Seventeen top executives of Belgian banks had earnings of more than one million euros in 2019, according to the latest figures from the European Banking Authority (EBA).
Most of the Belgian bankers received a total package of between €1 million and €2 million, but three were paid €2-€3 million, and one received €3-€4 million in that year.
And if that seems generous, one banker in the UK received remuneration of €64-€65 million for one single year. That person was the only one in that pay bracket in the entire survey.
The number of banking millionaires went up slightly in 2019 compared to the year before, from 4,938 to 4,963 – 3,519 of them in the UK alone. Whether that overwhelming ratio in favour of the City of London will hold up in the post-Brexit world will have to await future reports.
“An increase in the number of high earners was observed in particular in Germany (from 450 in 2018 to 492 in 2019, +9.33%), in France (from 234 in 2018 to 270 in 2019, +15.38%) and in Italy (from 206 in 2018 to 241 in 2019, +16.99%),” the report says.
“The increase in high earners resulted mostly from the impact of the relocation of staff from the UK to EU27 as part of Brexit preparations.”
One particular feature of executive remuneration, in banking as in other professions, is the ratio of fixed to variable income. Fixed income is subject to a sliding scale of taxation, so it is in an executive’s interest to keep that portion down while making more from variable remuneration – performance bonuses, among other instruments.
In 2018, variable income was 139% of the fixed portion on average; that moved down to 129% in 2019.
“This results from a strong increase in the number of high earners in Member States where, in general, lower levels of the ratio between variable to fixed remuneration can be observed,” the report says.

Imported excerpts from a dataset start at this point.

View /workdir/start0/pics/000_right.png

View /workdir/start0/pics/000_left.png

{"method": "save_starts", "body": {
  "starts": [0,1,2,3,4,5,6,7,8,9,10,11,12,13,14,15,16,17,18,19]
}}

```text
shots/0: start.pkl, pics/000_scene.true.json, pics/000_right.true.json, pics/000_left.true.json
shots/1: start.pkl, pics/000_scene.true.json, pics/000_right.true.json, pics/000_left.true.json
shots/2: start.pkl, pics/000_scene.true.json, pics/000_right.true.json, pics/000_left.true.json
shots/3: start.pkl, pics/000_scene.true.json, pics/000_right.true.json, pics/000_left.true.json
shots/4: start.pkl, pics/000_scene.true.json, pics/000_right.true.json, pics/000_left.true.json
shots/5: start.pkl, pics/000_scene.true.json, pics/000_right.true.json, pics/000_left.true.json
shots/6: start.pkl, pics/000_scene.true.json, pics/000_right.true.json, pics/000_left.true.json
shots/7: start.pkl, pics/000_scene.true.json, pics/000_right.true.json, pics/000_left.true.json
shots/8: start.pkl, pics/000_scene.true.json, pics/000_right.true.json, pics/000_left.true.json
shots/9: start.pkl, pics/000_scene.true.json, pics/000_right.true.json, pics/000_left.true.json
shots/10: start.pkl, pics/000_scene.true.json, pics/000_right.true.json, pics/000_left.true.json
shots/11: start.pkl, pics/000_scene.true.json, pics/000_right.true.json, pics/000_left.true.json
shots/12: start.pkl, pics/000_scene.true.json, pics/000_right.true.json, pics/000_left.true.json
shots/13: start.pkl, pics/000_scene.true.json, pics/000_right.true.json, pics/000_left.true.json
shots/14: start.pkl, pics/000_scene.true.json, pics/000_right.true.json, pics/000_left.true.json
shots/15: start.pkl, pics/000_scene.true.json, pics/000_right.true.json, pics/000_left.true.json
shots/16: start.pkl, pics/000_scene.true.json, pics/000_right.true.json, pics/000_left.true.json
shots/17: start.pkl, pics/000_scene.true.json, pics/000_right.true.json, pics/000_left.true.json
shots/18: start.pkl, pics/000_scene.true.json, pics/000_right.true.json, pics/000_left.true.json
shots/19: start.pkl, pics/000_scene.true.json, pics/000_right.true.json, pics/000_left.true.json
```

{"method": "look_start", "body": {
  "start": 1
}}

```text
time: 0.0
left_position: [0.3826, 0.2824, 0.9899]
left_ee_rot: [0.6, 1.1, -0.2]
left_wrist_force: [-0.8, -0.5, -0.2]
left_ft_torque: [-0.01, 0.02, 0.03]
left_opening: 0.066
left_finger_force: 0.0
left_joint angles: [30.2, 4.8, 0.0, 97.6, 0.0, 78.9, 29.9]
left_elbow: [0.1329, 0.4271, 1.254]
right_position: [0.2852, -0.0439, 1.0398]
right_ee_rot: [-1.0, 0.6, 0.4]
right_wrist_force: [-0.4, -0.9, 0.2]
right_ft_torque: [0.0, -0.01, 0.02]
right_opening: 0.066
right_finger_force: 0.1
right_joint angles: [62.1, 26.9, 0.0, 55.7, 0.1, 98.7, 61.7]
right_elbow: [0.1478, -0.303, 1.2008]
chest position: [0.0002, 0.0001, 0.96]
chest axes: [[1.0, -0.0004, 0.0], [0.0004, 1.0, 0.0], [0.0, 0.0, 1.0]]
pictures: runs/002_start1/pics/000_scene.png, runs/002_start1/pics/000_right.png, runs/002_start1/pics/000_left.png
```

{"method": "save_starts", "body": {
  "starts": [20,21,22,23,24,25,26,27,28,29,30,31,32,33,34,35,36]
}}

“This is particularly the case in Germany, where the average ratio is only 59%. Due to this, the strong increase in the number of high earners in Germany in 2018 and 2019 led to the overall reduction of the average ratio in the EU27.”
Belgium’s top banking executive earner, incidentally, works in investment banking, and received €1,396,829 in fixed income and €2,300,078 in variable remuneration, for a total of €3,696,907. The person in question has not been identified.